Starbound developer Chucklefish has a few million dollars of funding under its belt, more than enough (one would think) for it to work on its Terraria-in-space game for a long time. But how long exactly? Try nine years. That’s over 100 months or 3285 days. Go go multiplication!
Chucklefish, feeling like it should comment on the problems various Early Access and Kickstarter games have run into in recent times, made a state-of-the-union style post on its blog on Friday.
It’s not particularly long, but it provides all the comfort supporters could possibly want in three sentences:
But Chucklefish could fund the development of Starbound for another 9 years at least. Even if we didn’t make another penny in that time. This includes all our office costs, salaries and every other kind of company expenditure.

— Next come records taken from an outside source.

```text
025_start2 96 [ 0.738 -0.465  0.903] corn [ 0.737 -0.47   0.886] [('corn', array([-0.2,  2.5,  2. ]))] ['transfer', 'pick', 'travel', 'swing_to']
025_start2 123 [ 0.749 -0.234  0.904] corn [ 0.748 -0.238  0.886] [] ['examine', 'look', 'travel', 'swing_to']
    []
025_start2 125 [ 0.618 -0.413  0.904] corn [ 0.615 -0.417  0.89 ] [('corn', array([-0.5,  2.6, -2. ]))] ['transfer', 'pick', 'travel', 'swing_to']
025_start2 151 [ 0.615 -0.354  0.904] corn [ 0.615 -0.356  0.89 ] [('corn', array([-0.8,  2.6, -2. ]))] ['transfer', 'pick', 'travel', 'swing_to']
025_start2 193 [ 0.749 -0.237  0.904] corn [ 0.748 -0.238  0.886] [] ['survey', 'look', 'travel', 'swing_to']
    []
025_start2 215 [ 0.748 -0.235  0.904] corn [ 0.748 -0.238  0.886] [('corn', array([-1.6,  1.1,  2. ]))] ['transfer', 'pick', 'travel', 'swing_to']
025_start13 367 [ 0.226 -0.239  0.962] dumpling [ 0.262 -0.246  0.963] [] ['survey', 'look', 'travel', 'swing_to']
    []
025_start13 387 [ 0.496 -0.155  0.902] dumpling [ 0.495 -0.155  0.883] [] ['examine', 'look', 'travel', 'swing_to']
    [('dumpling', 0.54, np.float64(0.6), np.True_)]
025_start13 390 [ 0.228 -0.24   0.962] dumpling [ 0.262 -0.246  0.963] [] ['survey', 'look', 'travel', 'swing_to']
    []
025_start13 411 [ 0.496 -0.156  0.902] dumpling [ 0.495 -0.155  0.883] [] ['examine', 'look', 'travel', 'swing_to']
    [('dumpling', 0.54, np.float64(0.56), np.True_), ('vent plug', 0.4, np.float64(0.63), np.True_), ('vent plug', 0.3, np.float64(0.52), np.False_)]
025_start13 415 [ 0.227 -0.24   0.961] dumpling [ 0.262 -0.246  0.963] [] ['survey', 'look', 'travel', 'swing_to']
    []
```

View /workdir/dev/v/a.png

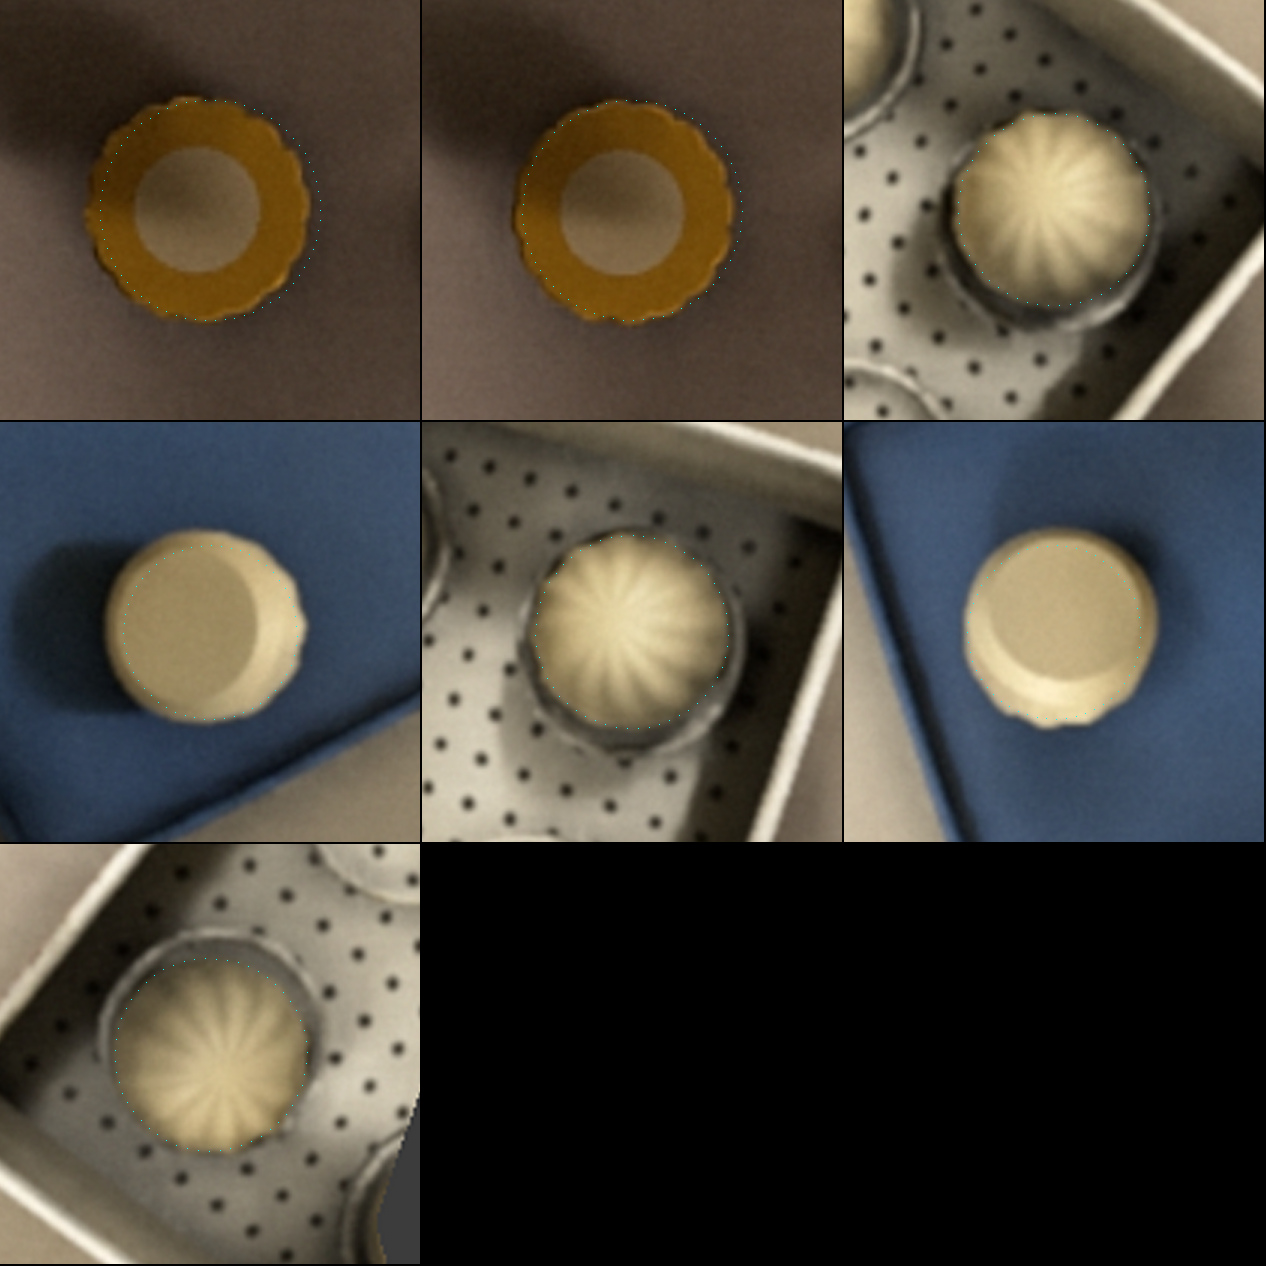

Before you ask, yes, the post goes on to explain why Chucklefish, with all its cash, hasn’t gone on a hiring spree to get the game done faster:
I’m afraid it just doesn’t work that way, bringing on a new programmer requires a huge amount of invested time. Programmers need to learn the code base, they need existing programmers to teach them the code base. It takes months of getting up to speed to reap the rewards of that investment. Then you have a huge communication overhead as well as all the businessy time sinks that go along with a new hire. Not to mention finding room to house those additional hires (We would have to move to a bigger office!).
Which lines up pretty much with my experiences in games development. Heck, I have enough trouble as it is keeping my head around my own code.
Starbound health check [Chucklefish]
Comments
2 responses to “Starbound Has Enough Cash For Nearly A Decade’s Worth Of Development”
what about hiring people to do the ‘other’ stuff like artwork and stuff that doesn’t involve bringing a programmer up to speed, so he can get on with programming? Lest it take 9 years to finish it.
Because adding more artists wouldn’t necessarily speed things up? If the current artists can keep pace with the programming, then hiring more artists is a waste of money and leaves most of them getting paid for twiddling their thumbs while waiting for programming features.
So it takes months to get a programmer up to speed. We’ve been hearing that for 8 months now. So… if they had done it then, stuff would be getting done, right?
Let’s also not forget the fact that they either fired, didn’t renew the contract of, or had quit one of their main developers earlier this year. They replaced him. But how can they do that when it’s so hard to do?